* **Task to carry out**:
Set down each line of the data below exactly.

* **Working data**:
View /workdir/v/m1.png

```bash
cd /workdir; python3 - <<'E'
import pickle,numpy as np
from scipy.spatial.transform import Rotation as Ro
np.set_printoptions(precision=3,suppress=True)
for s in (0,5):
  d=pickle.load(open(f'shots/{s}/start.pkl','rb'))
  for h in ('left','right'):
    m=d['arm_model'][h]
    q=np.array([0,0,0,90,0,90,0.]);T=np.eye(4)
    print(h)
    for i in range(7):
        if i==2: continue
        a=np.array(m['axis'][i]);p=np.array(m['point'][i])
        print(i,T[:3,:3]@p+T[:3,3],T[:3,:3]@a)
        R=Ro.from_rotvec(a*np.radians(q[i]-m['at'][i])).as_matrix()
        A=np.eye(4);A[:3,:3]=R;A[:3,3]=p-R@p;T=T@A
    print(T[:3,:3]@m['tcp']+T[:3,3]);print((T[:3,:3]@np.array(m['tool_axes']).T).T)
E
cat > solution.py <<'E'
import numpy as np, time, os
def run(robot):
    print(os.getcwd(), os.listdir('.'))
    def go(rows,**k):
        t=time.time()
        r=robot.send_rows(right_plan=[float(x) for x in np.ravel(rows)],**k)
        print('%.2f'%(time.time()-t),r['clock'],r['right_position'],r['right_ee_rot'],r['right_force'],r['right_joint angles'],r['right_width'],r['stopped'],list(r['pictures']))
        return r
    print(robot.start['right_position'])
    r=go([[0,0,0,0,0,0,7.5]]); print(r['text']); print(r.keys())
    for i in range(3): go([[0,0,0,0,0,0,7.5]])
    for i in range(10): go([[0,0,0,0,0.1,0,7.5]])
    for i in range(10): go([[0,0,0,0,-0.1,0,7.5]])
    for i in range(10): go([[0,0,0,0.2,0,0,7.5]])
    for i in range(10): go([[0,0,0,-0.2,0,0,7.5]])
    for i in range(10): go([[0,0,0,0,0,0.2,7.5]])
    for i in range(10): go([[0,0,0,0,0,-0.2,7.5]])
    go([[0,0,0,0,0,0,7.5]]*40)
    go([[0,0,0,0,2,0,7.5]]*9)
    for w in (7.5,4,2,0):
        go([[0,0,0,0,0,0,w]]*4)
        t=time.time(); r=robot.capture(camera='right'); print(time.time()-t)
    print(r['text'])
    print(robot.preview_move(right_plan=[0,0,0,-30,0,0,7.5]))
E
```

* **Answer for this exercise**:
View /workdir/v/m1.png

```bash
cd /workdir; python3 - <<'E'
import pickle,numpy as np
from scipy.spatial.transform import Rotation as Ro
np.set_printoptions(precision=3,suppress=True)
for s in (0,5):
  d=pickle.load(open(f'shots/{s}/start.pkl','rb'))
  for h in ('left','right'):
    m=d['arm_model'][h]
    q=np.array([0,0,0,90,0,90,0.]);T=np.eye(4)
    print(h)
    for i in range(7):
        if i==2: continue
        a=np.array(m['axis'][i]);p=np.array(m['point'][i])
        print(i,T[:3,:3]@p+T[:3,3],T[:3,:3]@a)
        R=Ro.from_rotvec(a*np.radians(q[i]-m['at'][i])).as_matrix()
        A=np.eye(4);A[:3,:3]=R;A[:3,3]=p-R@p;T=T@A
    print(T[:3,:3]@m['tcp']+T[:3,3]);print((T[:3,:3]@np.array(m['tool_axes']).T).T)
E
cat > solution.py <<'E'
import numpy as np, time, os
def run(robot):
    print(os.getcwd(), os.listdir('.'))
    def go(rows,**k):
        t=time.time()
        r=robot.send_rows(right_plan=[float(x) for x in np.ravel(rows)],**k)
        print('%.2f'%(time.time()-t),r['clock'],r['right_position'],r['right_ee_rot'],r['right_force'],r['right_joint angles'],r['right_width'],r['stopped'],list(r['pictures']))
        return r
    print(robot.start['right_position'])
    r=go([[0,0,0,0,0,0,7.5]]); print(r['text']); print(r.keys())
    for i in range(3): go([[0,0,0,0,0,0,7.5]])
    for i in range(10): go([[0,0,0,0,0.1,0,7.5]])
    for i in range(10): go([[0,0,0,0,-0.1,0,7.5]])
    for i in range(10): go([[0,0,0,0.2,0,0,7.5]])
    for i in range(10): go([[0,0,0,-0.2,0,0,7.5]])
    for i in range(10): go([[0,0,0,0,0,0.2,7.5]])
    for i in range(10): go([[0,0,0,0,0,-0.2,7.5]])
    go([[0,0,0,0,0,0,7.5]]*40)
    go([[0,0,0,0,2,0,7.5]]*9)
    for w in (7.5,4,2,0):
        go([[0,0,0,0,0,0,w]]*4)
        t=time.time(); r=robot.capture(camera='right'); print(time.time()-t)
    print(r['text'])
    print(robot.preview_move(right_plan=[0,0,0,-30,0,0,7.5]))
E
```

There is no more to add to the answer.